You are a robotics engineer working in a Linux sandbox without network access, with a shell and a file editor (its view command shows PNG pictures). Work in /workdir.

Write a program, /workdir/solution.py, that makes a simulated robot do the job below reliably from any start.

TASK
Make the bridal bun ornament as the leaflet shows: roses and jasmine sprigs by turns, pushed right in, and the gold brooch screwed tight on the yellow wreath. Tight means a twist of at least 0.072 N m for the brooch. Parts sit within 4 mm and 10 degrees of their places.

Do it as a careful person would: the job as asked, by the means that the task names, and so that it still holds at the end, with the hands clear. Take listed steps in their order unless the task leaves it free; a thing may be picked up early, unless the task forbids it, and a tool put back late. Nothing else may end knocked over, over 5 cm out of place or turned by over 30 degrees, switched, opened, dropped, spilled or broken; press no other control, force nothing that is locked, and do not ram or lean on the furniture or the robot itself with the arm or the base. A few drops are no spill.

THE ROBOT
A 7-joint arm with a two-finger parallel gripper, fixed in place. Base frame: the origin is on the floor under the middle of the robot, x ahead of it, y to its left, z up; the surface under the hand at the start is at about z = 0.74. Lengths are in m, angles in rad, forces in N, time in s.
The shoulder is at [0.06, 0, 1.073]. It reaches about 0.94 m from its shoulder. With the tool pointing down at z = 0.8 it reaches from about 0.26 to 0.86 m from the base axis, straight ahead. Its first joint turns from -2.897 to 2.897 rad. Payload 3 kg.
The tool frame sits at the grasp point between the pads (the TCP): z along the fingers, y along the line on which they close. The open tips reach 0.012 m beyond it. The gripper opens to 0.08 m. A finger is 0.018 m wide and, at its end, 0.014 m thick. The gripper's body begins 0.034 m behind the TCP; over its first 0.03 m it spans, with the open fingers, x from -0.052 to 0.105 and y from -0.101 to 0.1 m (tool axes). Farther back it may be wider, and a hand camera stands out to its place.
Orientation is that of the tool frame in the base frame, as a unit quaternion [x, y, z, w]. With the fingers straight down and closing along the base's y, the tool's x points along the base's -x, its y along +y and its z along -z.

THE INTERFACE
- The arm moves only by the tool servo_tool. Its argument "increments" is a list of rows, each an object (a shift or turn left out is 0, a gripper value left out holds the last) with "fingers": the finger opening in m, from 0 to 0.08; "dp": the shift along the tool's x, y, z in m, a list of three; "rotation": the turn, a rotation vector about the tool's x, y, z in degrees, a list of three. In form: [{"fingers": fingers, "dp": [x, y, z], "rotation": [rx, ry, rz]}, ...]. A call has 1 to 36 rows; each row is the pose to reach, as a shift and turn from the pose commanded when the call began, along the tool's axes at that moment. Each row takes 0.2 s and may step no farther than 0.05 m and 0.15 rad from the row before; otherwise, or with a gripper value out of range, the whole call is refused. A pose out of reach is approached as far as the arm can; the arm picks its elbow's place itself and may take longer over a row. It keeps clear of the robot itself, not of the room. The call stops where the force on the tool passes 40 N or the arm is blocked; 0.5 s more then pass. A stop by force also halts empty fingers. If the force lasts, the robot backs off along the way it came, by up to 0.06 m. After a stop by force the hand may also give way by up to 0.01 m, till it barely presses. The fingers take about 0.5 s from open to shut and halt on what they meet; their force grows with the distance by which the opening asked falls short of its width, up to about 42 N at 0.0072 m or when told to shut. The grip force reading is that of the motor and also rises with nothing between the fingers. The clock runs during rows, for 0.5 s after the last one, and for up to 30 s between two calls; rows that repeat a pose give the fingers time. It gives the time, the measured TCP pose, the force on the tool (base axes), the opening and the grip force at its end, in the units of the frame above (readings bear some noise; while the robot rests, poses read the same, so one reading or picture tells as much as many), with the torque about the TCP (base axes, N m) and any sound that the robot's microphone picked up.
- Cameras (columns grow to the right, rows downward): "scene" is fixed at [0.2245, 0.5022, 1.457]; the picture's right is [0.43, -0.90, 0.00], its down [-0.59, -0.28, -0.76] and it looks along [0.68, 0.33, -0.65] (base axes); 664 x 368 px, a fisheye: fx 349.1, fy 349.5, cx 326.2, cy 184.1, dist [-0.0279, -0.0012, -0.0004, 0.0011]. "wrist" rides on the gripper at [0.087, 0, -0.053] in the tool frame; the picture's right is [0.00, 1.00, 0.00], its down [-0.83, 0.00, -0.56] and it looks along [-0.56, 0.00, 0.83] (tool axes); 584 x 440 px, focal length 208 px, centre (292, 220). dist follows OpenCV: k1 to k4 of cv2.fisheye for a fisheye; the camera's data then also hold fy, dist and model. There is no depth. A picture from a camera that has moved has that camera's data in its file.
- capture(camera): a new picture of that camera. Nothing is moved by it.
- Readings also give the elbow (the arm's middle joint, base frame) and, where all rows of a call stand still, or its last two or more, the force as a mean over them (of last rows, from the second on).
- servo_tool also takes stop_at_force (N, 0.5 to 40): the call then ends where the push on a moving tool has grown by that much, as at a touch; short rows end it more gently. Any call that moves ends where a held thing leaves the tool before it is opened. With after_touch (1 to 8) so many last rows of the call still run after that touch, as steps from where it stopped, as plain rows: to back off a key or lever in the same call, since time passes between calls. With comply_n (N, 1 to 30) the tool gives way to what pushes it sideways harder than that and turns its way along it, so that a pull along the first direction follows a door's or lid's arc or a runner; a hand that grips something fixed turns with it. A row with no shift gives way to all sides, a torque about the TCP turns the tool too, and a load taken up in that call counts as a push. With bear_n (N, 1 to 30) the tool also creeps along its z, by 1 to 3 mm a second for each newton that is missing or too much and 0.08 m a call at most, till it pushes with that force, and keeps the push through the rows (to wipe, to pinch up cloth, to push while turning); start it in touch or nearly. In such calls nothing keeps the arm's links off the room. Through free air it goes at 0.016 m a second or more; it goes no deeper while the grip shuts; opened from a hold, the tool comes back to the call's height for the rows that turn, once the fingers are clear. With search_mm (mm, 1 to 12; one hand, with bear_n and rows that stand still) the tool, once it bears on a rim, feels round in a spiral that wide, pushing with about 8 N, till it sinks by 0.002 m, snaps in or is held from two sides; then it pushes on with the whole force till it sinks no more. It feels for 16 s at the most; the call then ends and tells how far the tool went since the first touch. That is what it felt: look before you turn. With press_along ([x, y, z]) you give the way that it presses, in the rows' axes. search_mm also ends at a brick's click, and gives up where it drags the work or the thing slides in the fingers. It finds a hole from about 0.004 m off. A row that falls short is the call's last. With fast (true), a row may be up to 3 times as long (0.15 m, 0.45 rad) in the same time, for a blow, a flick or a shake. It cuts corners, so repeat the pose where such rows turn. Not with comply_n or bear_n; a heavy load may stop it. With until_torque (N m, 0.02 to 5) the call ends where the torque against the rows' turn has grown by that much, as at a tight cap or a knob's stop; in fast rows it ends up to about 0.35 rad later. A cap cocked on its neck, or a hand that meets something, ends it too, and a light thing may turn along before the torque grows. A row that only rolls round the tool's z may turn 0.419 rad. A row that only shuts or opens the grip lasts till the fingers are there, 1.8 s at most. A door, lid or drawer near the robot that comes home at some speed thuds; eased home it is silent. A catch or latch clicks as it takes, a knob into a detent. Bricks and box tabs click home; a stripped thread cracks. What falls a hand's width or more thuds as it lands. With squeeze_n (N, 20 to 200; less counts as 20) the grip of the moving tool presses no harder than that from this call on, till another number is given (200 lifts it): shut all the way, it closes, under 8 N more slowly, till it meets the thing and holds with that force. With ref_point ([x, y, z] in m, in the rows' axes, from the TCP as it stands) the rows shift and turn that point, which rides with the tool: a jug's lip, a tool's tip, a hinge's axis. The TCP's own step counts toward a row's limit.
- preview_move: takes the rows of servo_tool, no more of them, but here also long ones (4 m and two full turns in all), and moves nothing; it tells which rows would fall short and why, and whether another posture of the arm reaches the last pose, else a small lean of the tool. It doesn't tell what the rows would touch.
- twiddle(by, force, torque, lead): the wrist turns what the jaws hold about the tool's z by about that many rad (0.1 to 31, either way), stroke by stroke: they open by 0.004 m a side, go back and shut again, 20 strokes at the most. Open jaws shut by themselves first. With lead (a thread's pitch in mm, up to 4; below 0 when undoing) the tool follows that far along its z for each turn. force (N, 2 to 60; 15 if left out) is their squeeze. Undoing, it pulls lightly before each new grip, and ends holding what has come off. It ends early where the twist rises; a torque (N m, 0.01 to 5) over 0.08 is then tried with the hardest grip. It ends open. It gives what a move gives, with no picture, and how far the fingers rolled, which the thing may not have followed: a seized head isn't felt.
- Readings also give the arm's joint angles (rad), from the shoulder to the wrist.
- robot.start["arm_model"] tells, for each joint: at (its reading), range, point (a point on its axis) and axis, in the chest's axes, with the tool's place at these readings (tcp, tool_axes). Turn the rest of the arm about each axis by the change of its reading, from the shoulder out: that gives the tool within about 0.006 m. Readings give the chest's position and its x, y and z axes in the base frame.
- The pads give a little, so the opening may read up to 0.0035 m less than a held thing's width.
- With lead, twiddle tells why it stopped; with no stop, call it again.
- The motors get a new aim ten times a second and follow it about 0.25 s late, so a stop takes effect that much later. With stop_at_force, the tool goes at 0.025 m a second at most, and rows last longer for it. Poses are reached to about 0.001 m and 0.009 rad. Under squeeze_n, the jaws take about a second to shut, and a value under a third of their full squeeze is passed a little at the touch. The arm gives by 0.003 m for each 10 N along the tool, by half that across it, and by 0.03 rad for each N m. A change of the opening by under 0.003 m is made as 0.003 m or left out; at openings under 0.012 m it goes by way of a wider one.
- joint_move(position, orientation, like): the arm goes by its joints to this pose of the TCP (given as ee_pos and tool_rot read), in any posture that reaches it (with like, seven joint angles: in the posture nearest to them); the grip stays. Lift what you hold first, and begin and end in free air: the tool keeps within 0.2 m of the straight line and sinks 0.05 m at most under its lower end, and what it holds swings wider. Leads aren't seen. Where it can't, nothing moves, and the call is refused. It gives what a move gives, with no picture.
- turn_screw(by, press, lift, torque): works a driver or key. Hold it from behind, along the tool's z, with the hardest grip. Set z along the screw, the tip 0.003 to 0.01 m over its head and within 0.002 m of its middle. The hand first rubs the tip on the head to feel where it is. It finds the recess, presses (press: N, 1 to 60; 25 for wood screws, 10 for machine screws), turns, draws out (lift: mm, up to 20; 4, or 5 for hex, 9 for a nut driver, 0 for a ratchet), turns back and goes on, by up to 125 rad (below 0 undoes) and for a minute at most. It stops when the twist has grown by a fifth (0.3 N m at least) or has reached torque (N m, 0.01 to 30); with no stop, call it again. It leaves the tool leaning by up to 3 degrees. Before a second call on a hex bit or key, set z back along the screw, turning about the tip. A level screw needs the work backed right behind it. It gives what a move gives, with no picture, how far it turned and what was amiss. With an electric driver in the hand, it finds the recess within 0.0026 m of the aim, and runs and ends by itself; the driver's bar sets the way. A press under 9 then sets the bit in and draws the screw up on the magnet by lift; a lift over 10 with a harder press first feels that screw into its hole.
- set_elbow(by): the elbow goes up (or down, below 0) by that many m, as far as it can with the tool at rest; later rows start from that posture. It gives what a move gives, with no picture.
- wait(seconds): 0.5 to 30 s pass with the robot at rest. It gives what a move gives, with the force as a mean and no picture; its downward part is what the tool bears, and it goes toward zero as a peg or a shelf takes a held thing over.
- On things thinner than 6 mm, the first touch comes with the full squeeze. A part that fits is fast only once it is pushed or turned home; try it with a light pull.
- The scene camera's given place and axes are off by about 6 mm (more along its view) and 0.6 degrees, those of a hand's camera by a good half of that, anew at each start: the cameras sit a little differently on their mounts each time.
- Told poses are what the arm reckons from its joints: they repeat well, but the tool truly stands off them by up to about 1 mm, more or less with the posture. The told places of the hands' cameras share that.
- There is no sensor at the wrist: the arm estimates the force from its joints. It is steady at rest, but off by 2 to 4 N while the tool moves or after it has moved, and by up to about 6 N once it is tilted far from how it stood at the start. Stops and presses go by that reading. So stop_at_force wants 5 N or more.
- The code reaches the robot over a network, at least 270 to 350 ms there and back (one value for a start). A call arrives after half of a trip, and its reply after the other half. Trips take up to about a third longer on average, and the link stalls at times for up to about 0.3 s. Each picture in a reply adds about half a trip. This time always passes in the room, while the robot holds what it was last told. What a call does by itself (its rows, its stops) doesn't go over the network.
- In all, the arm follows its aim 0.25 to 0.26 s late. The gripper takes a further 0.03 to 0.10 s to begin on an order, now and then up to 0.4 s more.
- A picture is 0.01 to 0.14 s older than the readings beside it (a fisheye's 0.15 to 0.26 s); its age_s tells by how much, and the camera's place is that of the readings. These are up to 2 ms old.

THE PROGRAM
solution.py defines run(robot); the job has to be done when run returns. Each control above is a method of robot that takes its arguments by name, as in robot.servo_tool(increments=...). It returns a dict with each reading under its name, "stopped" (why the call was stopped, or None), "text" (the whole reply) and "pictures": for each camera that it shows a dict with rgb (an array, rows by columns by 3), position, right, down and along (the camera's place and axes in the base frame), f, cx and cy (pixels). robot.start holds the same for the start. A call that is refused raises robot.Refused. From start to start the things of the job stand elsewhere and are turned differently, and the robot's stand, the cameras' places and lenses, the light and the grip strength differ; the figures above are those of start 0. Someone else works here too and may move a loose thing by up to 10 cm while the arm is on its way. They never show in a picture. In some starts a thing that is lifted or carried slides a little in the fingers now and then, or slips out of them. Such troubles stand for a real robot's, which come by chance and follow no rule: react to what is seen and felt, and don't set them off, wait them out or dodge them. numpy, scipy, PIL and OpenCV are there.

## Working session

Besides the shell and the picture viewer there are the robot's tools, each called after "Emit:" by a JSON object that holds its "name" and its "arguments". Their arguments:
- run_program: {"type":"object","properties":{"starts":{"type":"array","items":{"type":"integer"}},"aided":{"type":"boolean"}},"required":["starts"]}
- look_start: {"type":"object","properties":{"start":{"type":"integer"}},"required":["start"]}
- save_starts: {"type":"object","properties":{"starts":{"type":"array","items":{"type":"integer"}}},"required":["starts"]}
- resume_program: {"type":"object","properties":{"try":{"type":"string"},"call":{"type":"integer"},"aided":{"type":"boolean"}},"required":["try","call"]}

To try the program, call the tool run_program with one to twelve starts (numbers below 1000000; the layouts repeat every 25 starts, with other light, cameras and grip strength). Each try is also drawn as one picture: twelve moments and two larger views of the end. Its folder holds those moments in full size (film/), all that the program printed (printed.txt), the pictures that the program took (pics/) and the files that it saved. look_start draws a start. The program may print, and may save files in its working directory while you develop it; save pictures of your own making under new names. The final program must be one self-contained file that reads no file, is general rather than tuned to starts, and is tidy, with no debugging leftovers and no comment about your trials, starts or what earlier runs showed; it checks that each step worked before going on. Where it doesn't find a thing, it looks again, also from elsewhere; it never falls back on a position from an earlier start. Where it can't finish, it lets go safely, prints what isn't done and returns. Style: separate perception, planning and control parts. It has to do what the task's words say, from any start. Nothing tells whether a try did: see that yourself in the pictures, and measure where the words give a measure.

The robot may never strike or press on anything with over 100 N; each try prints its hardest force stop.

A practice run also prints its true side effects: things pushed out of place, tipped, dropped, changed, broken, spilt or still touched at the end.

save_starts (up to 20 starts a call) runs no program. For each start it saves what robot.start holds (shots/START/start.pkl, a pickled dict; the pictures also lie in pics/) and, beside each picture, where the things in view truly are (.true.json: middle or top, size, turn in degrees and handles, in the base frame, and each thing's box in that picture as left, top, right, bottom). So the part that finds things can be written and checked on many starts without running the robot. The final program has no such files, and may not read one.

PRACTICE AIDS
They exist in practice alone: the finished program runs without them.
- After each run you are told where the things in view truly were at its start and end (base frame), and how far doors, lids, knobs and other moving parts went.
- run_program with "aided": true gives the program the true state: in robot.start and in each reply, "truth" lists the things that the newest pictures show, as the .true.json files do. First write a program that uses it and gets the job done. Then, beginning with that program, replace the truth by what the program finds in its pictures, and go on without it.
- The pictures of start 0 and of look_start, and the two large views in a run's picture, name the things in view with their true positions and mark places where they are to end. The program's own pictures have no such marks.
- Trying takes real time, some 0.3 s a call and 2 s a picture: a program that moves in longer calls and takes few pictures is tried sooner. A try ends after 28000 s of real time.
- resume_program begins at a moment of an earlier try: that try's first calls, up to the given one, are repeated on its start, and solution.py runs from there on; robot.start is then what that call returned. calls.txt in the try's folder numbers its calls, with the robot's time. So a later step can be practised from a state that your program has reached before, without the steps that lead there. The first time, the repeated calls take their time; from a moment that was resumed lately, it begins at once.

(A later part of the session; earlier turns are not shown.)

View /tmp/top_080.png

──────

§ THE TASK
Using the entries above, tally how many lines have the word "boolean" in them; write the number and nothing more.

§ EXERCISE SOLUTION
2